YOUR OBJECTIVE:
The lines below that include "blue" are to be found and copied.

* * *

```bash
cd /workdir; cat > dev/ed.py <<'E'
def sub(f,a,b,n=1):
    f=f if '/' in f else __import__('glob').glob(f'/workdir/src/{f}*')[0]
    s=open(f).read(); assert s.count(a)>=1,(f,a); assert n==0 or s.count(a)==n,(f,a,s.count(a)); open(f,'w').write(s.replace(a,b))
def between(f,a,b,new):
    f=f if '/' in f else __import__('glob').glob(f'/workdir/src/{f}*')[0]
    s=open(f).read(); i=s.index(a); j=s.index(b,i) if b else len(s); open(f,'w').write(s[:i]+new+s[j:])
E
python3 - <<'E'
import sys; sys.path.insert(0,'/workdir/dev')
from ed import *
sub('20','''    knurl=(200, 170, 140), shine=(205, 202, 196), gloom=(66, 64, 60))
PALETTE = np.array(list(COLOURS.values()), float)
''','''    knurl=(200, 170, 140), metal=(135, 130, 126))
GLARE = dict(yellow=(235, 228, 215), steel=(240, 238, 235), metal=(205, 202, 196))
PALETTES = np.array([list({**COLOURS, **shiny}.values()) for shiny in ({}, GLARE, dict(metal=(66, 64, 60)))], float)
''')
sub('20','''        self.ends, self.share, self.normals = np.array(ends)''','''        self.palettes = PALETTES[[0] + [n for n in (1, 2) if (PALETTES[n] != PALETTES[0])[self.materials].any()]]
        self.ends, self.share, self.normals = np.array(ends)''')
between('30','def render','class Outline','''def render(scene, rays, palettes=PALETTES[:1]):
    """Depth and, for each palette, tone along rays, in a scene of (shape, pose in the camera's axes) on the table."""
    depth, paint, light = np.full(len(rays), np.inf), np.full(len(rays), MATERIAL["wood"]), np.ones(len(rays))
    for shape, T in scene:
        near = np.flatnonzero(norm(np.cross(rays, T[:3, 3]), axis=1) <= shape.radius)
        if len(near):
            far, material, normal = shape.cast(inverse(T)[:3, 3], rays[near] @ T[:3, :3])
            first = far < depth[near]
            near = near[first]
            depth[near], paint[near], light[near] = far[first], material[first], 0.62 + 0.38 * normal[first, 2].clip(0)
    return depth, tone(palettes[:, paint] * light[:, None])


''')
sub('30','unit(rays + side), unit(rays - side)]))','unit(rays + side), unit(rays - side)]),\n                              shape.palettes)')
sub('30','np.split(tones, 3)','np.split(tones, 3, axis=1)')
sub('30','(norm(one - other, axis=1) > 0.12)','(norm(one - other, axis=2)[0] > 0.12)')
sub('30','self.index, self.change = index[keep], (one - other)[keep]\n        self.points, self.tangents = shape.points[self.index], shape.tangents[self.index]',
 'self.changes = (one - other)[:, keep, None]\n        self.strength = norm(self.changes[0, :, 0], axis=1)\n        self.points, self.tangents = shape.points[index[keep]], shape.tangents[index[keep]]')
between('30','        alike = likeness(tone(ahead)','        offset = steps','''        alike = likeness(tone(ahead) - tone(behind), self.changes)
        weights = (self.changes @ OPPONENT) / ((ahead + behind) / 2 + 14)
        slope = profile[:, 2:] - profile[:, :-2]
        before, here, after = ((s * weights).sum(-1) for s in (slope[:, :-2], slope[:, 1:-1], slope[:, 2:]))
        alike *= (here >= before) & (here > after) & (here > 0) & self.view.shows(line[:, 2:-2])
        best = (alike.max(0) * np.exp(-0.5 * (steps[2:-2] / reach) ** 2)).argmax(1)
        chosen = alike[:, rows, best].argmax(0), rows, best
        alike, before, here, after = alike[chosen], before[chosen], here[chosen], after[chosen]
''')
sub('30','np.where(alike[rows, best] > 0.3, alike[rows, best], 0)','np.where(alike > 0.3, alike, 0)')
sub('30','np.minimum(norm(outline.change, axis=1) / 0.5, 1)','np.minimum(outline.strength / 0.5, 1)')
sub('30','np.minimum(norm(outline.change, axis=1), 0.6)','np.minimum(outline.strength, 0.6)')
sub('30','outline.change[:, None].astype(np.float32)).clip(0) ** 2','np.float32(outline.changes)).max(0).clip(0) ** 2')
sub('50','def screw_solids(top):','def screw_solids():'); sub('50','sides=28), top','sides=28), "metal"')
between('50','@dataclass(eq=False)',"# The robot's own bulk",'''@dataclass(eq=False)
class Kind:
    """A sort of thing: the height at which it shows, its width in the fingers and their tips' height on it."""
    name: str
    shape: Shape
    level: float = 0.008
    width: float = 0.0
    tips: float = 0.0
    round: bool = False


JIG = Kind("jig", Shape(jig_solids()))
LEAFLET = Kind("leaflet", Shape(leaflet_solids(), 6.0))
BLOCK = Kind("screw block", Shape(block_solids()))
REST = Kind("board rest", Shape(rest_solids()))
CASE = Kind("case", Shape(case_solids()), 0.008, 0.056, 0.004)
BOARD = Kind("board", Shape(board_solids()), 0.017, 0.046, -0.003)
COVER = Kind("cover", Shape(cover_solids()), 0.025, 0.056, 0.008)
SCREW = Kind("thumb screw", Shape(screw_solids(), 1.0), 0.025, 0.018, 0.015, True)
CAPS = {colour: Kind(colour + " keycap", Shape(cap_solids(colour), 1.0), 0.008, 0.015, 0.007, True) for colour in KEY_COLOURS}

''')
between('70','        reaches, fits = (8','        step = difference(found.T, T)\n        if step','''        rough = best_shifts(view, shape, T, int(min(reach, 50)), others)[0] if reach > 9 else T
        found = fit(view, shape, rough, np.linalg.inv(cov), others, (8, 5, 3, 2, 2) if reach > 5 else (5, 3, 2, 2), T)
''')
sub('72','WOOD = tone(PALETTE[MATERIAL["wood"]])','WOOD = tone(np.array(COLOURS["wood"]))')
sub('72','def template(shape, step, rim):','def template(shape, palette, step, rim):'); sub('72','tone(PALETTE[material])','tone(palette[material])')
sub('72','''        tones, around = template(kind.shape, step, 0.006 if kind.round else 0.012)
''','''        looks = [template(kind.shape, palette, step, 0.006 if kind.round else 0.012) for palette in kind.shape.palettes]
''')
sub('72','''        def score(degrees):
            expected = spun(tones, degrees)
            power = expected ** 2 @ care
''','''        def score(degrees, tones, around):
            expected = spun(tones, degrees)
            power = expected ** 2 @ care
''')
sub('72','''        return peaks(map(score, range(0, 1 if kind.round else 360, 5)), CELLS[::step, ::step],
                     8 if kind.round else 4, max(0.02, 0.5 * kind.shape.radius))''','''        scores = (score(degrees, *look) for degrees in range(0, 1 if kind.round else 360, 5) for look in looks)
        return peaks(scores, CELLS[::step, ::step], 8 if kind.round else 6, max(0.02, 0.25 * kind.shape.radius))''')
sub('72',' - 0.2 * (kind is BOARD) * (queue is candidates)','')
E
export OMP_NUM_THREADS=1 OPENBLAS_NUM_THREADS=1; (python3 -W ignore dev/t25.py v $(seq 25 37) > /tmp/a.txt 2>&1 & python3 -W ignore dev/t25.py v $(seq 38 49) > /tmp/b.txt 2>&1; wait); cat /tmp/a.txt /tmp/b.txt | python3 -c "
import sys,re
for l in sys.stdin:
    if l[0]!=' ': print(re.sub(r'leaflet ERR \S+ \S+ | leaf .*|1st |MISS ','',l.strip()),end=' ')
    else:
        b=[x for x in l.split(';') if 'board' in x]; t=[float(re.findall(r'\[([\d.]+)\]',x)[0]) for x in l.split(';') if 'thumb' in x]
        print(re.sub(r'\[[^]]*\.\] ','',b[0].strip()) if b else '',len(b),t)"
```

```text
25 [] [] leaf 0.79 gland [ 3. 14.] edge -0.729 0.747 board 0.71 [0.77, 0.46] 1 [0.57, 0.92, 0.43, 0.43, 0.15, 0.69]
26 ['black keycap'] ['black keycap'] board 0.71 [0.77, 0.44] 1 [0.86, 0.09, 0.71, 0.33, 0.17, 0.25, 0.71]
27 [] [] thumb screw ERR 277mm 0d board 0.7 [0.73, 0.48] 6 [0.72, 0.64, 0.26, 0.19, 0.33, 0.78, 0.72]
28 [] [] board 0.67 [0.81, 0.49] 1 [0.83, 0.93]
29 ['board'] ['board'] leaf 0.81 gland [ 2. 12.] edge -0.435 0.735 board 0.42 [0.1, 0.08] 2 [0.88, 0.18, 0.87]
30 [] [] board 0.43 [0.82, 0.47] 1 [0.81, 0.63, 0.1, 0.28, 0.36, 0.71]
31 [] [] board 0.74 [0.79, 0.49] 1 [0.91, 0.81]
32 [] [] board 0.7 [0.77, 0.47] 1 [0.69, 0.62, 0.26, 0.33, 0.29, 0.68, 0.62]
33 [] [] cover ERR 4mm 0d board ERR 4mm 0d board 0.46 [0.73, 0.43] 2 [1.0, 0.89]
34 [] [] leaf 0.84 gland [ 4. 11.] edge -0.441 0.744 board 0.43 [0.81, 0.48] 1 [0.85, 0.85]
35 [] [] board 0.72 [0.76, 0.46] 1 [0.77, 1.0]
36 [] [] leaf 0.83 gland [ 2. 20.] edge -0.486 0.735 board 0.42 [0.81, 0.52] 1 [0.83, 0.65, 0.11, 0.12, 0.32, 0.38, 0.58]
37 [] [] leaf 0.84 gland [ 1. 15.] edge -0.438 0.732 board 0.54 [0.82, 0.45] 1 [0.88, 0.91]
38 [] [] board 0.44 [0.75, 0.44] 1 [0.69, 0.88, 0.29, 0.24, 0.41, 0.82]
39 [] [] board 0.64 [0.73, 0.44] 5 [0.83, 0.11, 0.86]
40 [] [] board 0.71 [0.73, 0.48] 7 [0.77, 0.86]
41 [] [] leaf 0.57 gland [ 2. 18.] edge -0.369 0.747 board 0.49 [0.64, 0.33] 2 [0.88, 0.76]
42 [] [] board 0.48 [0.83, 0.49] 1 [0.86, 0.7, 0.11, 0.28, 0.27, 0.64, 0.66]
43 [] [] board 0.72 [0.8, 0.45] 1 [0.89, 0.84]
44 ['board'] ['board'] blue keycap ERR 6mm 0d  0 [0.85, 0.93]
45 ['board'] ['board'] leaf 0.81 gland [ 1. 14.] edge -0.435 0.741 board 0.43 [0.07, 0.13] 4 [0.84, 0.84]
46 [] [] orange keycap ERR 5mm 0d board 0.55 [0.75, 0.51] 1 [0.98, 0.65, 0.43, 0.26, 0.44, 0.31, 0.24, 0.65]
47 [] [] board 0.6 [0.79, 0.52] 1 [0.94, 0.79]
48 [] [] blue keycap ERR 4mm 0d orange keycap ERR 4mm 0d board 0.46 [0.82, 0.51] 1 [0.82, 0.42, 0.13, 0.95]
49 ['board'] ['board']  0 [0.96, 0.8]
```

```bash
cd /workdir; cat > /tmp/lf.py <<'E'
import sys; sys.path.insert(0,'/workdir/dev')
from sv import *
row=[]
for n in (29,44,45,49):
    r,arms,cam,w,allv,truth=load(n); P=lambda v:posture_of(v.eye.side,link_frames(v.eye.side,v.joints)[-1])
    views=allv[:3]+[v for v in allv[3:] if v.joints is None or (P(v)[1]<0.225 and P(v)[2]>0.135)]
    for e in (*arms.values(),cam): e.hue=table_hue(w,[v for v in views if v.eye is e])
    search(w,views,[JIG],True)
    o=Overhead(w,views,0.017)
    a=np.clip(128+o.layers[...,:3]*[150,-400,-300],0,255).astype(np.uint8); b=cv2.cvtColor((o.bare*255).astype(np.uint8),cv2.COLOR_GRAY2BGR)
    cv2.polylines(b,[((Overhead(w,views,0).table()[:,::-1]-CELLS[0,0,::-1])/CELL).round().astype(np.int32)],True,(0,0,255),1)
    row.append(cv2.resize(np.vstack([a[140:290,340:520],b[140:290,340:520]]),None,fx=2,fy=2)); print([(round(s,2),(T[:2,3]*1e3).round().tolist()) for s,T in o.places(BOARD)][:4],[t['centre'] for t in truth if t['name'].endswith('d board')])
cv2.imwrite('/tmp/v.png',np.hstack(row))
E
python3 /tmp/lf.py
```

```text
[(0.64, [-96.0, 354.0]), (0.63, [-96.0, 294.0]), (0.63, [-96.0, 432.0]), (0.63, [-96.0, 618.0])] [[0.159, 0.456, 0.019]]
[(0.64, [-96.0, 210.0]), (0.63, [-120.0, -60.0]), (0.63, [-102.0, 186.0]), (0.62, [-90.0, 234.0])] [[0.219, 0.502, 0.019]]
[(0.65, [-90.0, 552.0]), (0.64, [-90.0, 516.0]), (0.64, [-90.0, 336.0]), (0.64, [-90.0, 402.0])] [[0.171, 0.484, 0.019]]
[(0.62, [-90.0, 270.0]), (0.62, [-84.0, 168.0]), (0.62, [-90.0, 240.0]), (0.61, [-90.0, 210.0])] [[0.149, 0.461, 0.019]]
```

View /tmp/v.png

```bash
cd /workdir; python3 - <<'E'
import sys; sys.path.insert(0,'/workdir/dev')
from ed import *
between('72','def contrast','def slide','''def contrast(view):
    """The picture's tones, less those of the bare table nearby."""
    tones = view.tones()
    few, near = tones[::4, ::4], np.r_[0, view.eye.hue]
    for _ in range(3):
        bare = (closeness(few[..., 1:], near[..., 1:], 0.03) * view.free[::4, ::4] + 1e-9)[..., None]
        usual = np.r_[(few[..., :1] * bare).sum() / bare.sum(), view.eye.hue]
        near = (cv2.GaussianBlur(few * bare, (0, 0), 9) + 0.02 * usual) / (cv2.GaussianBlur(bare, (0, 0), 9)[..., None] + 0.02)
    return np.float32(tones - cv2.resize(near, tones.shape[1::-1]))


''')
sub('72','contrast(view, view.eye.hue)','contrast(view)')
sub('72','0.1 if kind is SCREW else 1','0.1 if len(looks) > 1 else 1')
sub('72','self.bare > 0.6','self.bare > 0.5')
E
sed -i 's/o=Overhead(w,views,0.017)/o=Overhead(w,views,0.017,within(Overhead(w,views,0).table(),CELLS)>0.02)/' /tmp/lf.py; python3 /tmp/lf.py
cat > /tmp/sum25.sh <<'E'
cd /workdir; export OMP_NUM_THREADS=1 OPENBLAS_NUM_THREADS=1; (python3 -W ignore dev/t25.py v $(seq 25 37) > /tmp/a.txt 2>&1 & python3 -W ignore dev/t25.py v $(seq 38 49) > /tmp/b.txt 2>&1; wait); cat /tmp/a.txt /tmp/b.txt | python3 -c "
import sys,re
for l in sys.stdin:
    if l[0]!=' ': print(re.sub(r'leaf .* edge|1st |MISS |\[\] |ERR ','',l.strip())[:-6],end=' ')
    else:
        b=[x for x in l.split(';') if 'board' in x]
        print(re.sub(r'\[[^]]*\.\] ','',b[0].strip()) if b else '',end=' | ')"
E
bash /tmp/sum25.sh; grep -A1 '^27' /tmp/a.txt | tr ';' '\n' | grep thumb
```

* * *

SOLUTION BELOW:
44 ['board'] ['board'] blue keycap ERR 6mm 0d  0 [0.85, 0.93]
48 [] [] blue keycap ERR 4mm 0d orange keycap ERR 4mm 0d board 0.46 [0.82, 0.51] 1 [0.82, 0.42, 0.13, 0.95]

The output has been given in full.